Coal India Ltd, Tata Steel Ltd, Maruti Suzuki India Ltd, JSW Steel Ltd and Titan Company Ltd are among Nifty constituents that saw highest upgrades to FY24 earnings per share estimates post the September quarter results. Apollo Hospitals, UPL Ltd, ONGC Ltd, Bharti Airtel and Wipro, led the earnings downgrades. In total, nine Nifty companies saw upgrades of over 5 per cent while five witnessed downgrades of over 5 per cent, data compiled by Motilal Oswal Securities suggest.
Data showed Coal India's EPS estimate for FY24 jumped 18.1 per cent to Rs 41.1.

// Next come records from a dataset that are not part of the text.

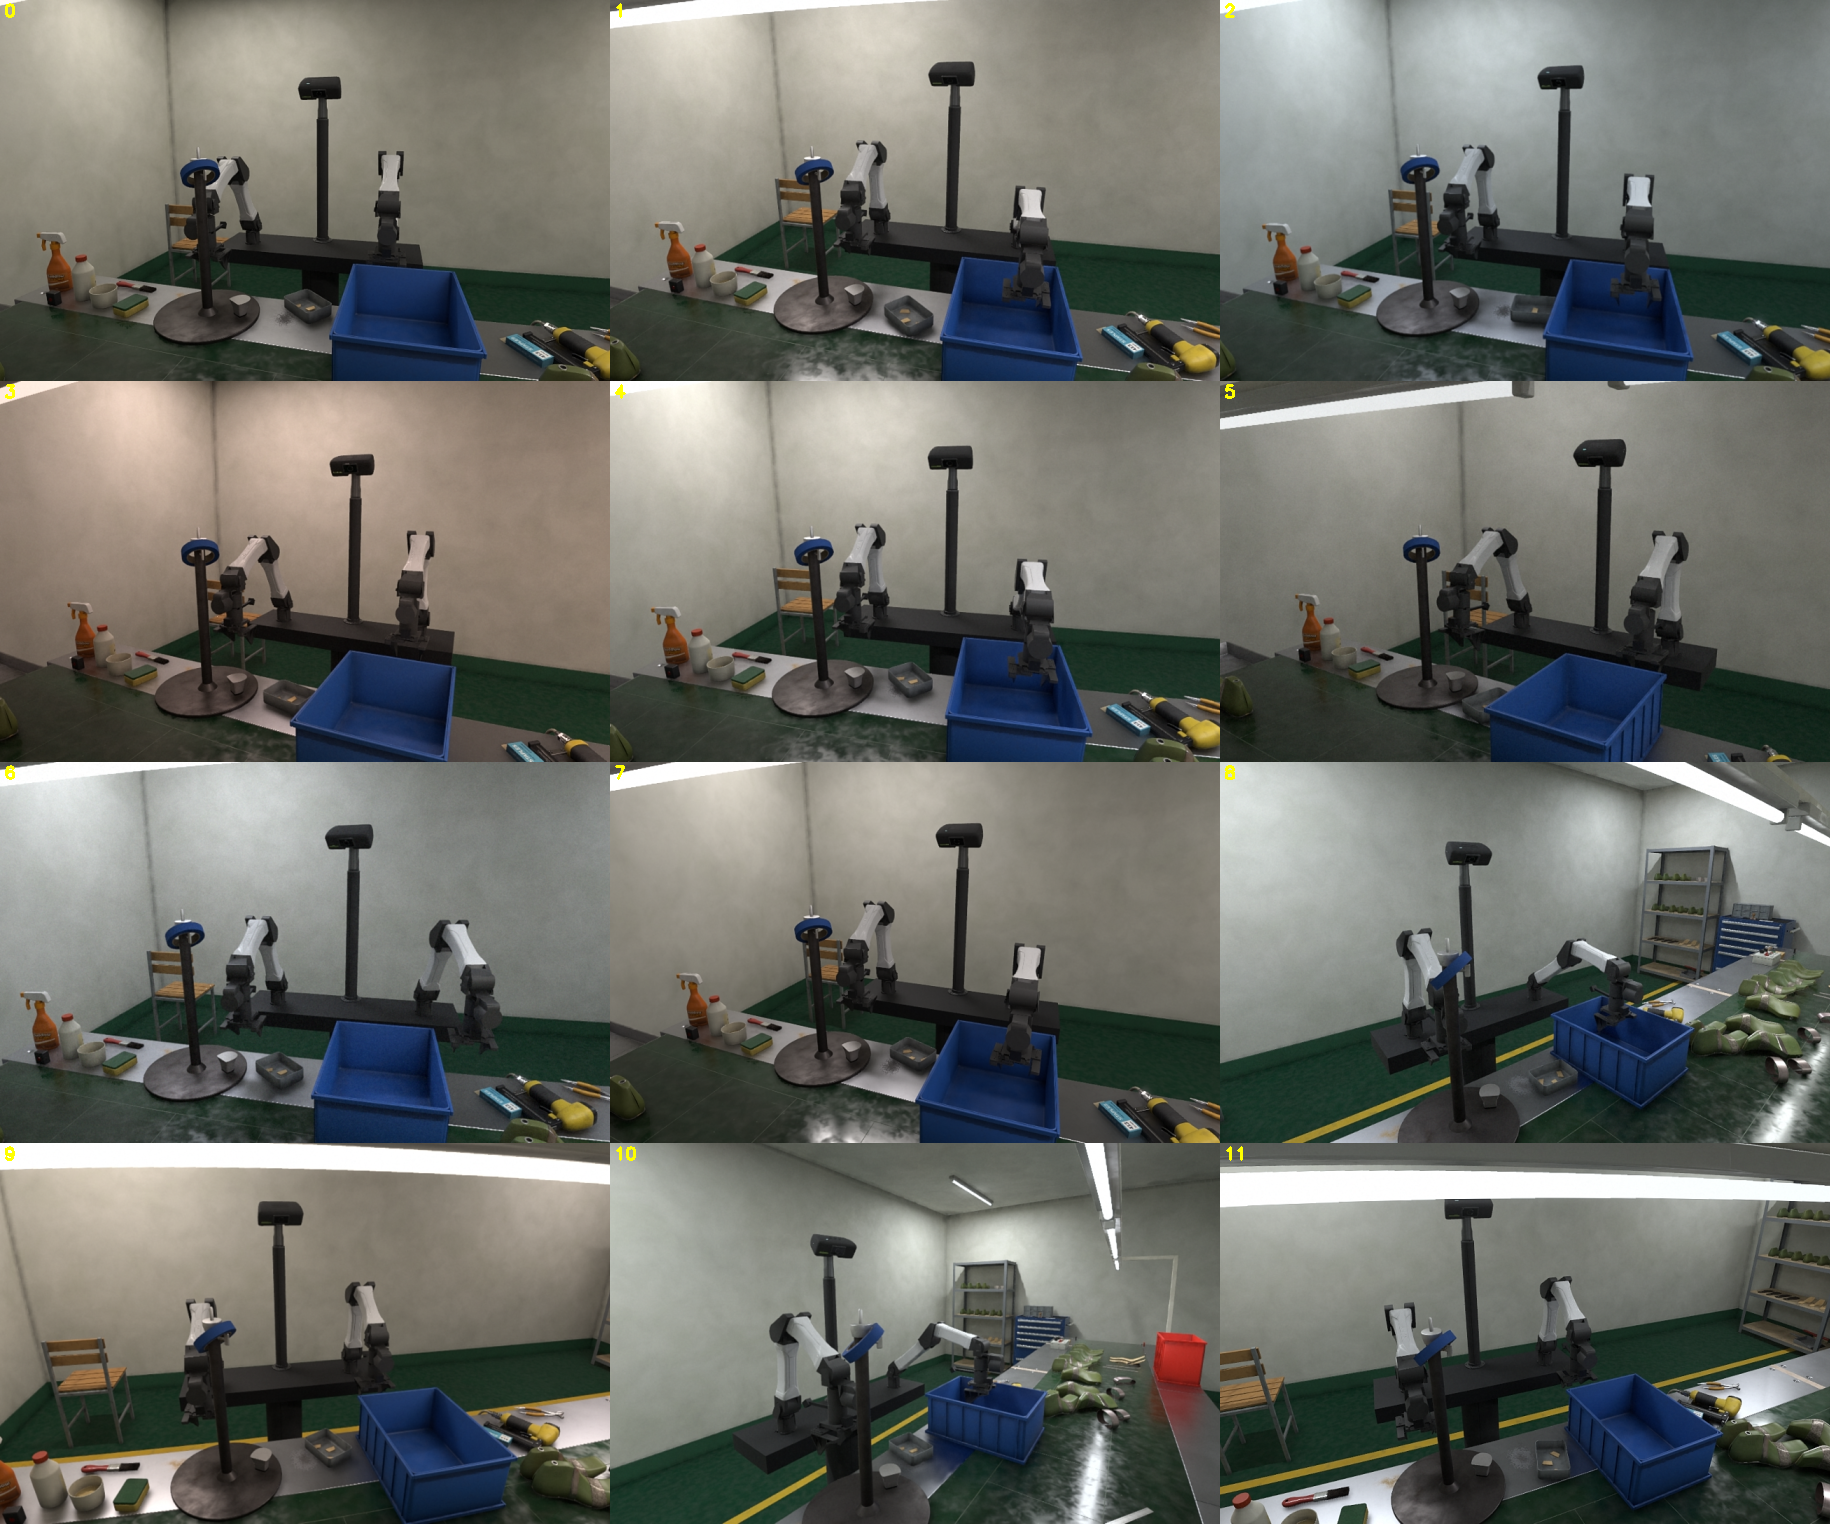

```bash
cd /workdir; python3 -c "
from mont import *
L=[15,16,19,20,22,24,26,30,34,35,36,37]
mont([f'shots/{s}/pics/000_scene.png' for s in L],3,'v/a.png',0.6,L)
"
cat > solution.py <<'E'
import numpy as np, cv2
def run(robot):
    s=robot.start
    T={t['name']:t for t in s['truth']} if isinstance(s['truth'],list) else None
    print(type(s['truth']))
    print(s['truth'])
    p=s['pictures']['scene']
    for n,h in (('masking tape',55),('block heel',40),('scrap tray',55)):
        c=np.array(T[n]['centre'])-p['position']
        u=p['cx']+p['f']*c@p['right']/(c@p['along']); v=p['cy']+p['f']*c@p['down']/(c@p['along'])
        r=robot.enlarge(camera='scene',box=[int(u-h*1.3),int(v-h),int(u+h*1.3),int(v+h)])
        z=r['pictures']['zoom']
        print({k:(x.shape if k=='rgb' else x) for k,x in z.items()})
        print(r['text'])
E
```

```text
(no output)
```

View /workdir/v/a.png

Tata Steel saw 13.7 per cent upgrade in FY24 EPS estimate while Maruti Suzuki saw EPS upgrade of 10.2 per cent for the ongoing fiscal. Apollo Hospitals (down 12.7 per cent), UPL (down 11 per cent), ONGC (down 9 per cent), Bharti Airtel (down 8.2 per cent), and Wipro (down 8.2 per cent) saw drops in FY24 EPS estimates.
"We raise our FY24E Nifty EPS by 1.1 per cent to Rs 996 (earlier: Rs 986) due to the notable earnings upgrades in Coal India, HDFC Bank, Maruti Suzuki, BPCL, and ICICI Bank. We now expect the Nifty EPS to grow 24 per cent/14 per cent YoY in FY24/FY25," Motilal Oswal Securities said.
Sales and profit for Nifty constituents, Motilal Oswal Securities said, was marginally better than its estimates. A total of 42 per cent of Nifty firms exceeded Motilal's PAT estimates while 12 per cent missed. Excluding financials, profit for Nifty constituents rose 29 per cent YoY for the quarter compared with 21 per cent growth.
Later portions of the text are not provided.